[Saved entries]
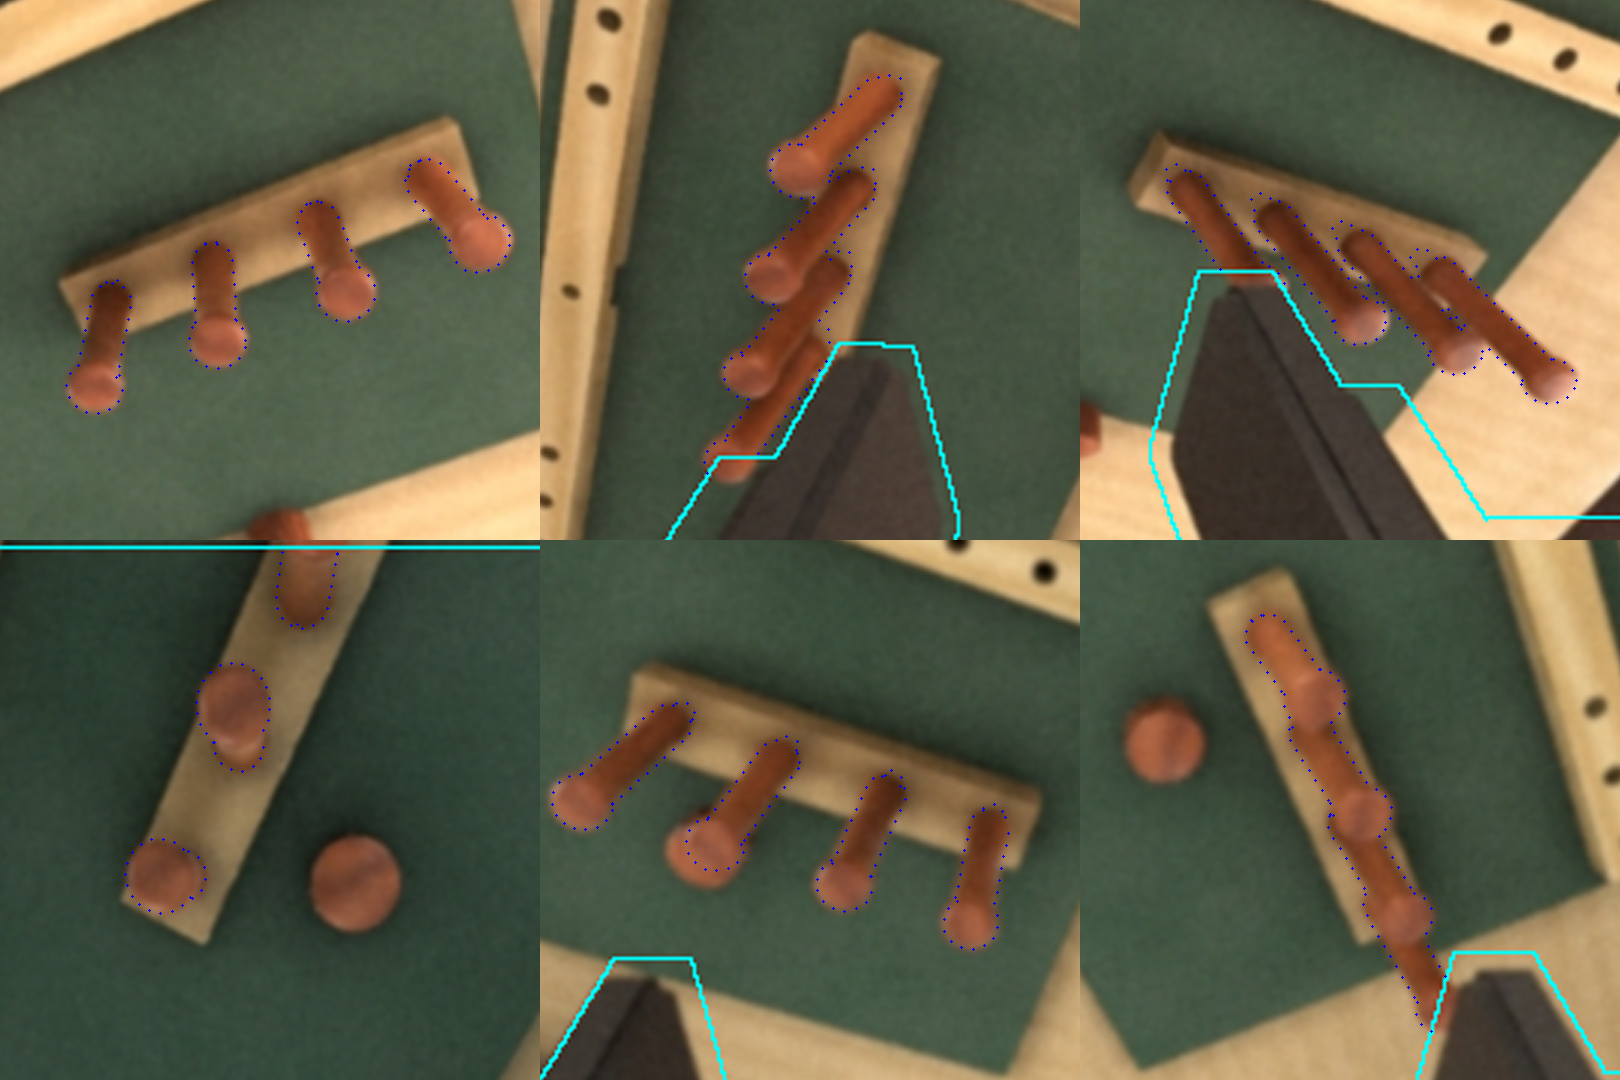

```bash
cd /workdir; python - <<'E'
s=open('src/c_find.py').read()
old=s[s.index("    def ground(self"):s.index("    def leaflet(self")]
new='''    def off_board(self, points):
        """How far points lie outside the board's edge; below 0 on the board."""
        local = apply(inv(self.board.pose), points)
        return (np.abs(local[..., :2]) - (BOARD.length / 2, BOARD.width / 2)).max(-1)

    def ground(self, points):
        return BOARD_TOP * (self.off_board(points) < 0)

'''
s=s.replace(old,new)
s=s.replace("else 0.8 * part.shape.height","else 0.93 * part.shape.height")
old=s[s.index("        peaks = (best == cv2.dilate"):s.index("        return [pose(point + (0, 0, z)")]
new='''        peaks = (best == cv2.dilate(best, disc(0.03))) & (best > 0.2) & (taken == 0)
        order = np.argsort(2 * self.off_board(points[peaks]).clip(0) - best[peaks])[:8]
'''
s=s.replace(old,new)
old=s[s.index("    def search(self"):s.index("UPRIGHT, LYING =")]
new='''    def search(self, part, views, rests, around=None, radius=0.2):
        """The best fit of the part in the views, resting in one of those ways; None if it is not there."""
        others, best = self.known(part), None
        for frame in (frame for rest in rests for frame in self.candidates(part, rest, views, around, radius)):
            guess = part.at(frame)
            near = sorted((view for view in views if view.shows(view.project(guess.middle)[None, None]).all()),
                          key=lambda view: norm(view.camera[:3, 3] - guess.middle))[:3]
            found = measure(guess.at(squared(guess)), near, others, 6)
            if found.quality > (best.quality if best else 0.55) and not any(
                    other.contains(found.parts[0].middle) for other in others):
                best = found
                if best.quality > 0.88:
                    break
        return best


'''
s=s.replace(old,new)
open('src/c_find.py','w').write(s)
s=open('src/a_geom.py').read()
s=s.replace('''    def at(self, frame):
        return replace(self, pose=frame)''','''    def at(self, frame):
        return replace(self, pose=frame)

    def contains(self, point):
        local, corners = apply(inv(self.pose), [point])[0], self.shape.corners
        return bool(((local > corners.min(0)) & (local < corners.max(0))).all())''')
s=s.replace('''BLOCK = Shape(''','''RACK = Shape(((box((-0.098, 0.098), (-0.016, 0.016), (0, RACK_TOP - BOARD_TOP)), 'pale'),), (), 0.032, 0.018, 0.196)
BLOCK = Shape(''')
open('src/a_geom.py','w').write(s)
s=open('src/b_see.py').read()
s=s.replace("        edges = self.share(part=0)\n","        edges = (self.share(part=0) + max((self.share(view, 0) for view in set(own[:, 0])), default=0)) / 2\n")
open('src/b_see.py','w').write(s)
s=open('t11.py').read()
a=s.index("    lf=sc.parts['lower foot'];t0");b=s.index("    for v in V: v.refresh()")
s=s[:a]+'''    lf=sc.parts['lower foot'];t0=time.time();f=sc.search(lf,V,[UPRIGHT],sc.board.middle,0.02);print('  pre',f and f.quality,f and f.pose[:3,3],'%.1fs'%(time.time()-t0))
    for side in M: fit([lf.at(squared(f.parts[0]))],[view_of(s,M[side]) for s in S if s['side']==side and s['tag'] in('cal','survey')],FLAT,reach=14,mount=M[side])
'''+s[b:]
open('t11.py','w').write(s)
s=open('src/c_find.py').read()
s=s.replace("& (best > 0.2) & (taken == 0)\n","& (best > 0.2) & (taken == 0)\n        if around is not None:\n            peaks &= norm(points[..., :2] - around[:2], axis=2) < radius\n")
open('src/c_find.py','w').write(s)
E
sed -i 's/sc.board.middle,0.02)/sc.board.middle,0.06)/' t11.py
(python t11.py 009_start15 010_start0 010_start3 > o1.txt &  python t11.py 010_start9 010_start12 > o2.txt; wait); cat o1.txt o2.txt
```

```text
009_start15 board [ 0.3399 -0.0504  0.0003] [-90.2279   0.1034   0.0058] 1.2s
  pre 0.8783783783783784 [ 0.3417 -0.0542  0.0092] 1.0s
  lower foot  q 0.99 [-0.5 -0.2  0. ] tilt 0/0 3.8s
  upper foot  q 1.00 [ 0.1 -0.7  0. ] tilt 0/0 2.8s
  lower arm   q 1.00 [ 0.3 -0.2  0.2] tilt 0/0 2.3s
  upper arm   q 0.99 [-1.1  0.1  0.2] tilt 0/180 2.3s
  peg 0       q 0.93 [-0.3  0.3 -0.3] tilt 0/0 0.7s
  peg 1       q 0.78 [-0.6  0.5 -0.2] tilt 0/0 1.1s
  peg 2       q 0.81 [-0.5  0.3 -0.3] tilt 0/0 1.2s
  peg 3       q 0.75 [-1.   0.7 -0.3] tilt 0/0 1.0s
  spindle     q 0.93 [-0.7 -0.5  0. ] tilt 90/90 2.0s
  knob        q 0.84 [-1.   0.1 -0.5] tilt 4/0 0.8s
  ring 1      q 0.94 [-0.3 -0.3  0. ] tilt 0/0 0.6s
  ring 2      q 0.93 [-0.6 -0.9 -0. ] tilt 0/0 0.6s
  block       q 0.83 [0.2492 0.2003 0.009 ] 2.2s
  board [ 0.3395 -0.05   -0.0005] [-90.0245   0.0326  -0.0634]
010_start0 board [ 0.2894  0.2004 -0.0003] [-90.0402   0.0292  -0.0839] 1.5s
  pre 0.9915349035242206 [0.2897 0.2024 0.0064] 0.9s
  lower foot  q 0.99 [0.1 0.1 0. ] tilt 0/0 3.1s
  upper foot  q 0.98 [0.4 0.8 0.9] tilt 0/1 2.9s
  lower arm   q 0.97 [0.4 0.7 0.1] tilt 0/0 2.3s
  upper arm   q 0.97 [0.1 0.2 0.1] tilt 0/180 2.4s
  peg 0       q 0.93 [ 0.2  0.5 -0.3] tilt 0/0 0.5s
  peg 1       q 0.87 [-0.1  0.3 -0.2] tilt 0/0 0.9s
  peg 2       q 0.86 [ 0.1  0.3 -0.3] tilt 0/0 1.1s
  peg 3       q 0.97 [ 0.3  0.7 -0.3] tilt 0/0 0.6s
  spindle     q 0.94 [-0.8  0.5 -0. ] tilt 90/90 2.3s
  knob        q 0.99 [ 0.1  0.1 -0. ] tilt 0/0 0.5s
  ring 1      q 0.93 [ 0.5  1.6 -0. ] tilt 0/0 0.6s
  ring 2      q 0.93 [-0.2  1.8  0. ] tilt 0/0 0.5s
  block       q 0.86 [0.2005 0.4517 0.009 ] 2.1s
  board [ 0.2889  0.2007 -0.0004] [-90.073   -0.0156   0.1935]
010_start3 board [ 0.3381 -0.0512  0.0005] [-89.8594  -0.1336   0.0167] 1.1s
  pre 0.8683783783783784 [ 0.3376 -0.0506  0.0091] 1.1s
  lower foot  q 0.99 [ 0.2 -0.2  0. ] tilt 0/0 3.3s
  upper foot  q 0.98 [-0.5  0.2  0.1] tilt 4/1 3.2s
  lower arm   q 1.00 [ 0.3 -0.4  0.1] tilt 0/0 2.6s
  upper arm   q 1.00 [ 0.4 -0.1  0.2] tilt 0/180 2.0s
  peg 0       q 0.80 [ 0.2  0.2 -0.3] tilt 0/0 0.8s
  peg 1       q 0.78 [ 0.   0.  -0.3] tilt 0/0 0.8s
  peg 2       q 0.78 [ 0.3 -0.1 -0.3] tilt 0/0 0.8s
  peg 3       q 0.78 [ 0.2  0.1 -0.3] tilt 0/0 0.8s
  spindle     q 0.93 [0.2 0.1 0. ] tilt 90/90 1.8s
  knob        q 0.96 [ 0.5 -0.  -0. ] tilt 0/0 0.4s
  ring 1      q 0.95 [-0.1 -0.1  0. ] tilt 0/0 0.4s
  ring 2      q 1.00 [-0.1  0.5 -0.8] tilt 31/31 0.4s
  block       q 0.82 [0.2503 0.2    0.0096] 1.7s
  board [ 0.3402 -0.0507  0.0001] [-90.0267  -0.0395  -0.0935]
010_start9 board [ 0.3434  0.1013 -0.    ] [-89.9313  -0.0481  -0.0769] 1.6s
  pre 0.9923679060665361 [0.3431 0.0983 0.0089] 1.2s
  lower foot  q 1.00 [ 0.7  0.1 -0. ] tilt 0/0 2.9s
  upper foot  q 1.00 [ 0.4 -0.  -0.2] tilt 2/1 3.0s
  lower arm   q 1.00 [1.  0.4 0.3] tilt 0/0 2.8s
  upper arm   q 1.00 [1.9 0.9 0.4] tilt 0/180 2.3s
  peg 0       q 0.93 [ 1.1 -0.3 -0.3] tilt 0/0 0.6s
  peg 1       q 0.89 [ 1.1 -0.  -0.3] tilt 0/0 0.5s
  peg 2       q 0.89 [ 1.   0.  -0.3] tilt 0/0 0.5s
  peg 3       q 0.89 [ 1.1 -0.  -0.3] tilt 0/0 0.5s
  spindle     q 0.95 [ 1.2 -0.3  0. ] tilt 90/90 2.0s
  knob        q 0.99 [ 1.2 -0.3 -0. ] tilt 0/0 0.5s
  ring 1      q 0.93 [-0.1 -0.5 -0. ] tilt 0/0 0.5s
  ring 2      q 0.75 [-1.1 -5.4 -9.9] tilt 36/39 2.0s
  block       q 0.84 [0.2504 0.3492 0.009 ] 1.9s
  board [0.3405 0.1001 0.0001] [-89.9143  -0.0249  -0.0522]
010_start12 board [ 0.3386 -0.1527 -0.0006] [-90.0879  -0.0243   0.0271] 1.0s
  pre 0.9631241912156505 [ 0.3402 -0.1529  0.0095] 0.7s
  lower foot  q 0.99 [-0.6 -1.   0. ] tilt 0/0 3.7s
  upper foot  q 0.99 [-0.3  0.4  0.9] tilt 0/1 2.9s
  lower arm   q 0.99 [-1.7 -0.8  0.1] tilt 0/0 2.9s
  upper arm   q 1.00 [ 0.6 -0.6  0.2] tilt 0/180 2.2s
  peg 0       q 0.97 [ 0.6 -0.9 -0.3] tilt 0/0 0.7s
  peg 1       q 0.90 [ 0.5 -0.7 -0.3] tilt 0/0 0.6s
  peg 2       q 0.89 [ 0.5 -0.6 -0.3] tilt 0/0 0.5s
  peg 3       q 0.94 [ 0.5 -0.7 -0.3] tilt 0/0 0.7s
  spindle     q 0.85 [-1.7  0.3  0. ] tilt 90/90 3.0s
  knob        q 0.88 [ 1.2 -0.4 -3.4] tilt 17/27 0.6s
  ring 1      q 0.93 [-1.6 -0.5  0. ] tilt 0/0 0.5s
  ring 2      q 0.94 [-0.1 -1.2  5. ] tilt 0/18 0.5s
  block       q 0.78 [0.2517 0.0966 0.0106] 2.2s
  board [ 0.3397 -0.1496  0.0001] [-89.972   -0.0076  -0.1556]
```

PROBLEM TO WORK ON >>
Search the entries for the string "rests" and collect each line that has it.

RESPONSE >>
new='''    def search(self, part, views, rests, around=None, radius=0.2):
        for frame in (frame for rest in rests for frame in self.candidates(part, rest, views, around, radius)):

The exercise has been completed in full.